Before COVID-19, primary and community care services had already been undergoing rapid transition. The new Primary Care Networks (PCNs), which bring together groups of GP practices to work at scale to deliver some services to bigger populations of 30-50,000 people, blur some of the traditional boundaries between primary and community care services.

By pooling the resources of multiple GP practices, PCNs can aim to employ more varied staff – physiotherapists, specialist nurses and pharmacists, for example, that traditionally may not have been considered part of community care.

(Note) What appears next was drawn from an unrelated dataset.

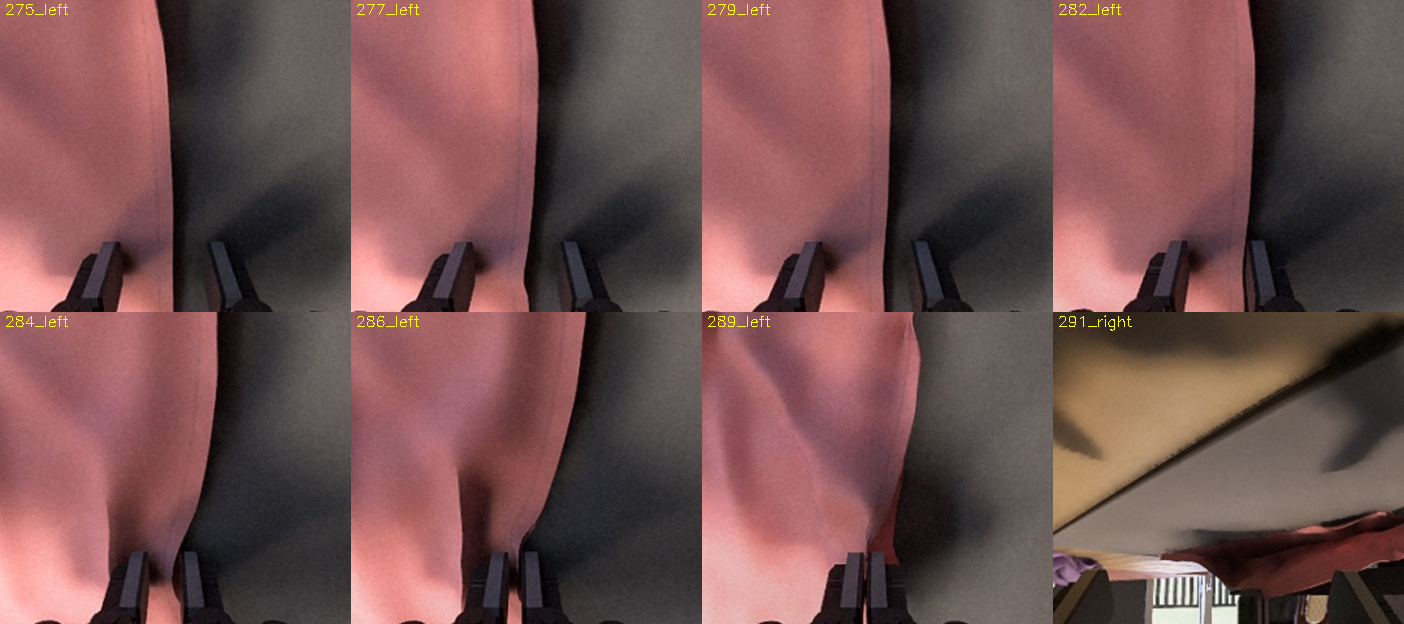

As with most areas of the NHS, finding the workforce to fill these new and varied roles has proved challenging, but the success of PCNs and wider community services is crucial to the NHS’s planned recovery from COVID-19 – as well as its ability to deliver on the ongoing extra pressures of COVID-19-related services.

What does the solution look like?


In response, we have begun working on an innovative new service, which sees the staff bank model adapted to the needs of PCNs.

Hospital staff banks have been a feature of the NHS for decades. A bank provides temporary staff on a flexible basis wherever and whenever an NHS organisation needs them. Unlike an agency, banks are often run directly by the NHS organisation, or on their behalf by third parties, and when run efficiently, the cost to NHS organisations of using staff from their bank is considerably lower than utilising agency staff.

Banks are much less well developed in primary and community care, which leave these services more vulnerable to relying on agency staff whilst all the time piling even further pressure on already stretched clinical teams.

Given the inevitable workforce pressures that the whole Health Service will face post-COVID-19, we believe that the time to act is now if safe staffing across PCNs is to be maintained.

Within a typical ICS region, we estimate that a PCN-specific bank service could provide access to over 1,000 additional GPs, pharmacists, phlebotomists and associate nurse practitioners to supplement the primary and community care workforce. With the additional need to rapidly deploy COVID-19 vaccination services in primary care, putting ever great strain on practices, staff banks provide a promising answer for maintaining routine services.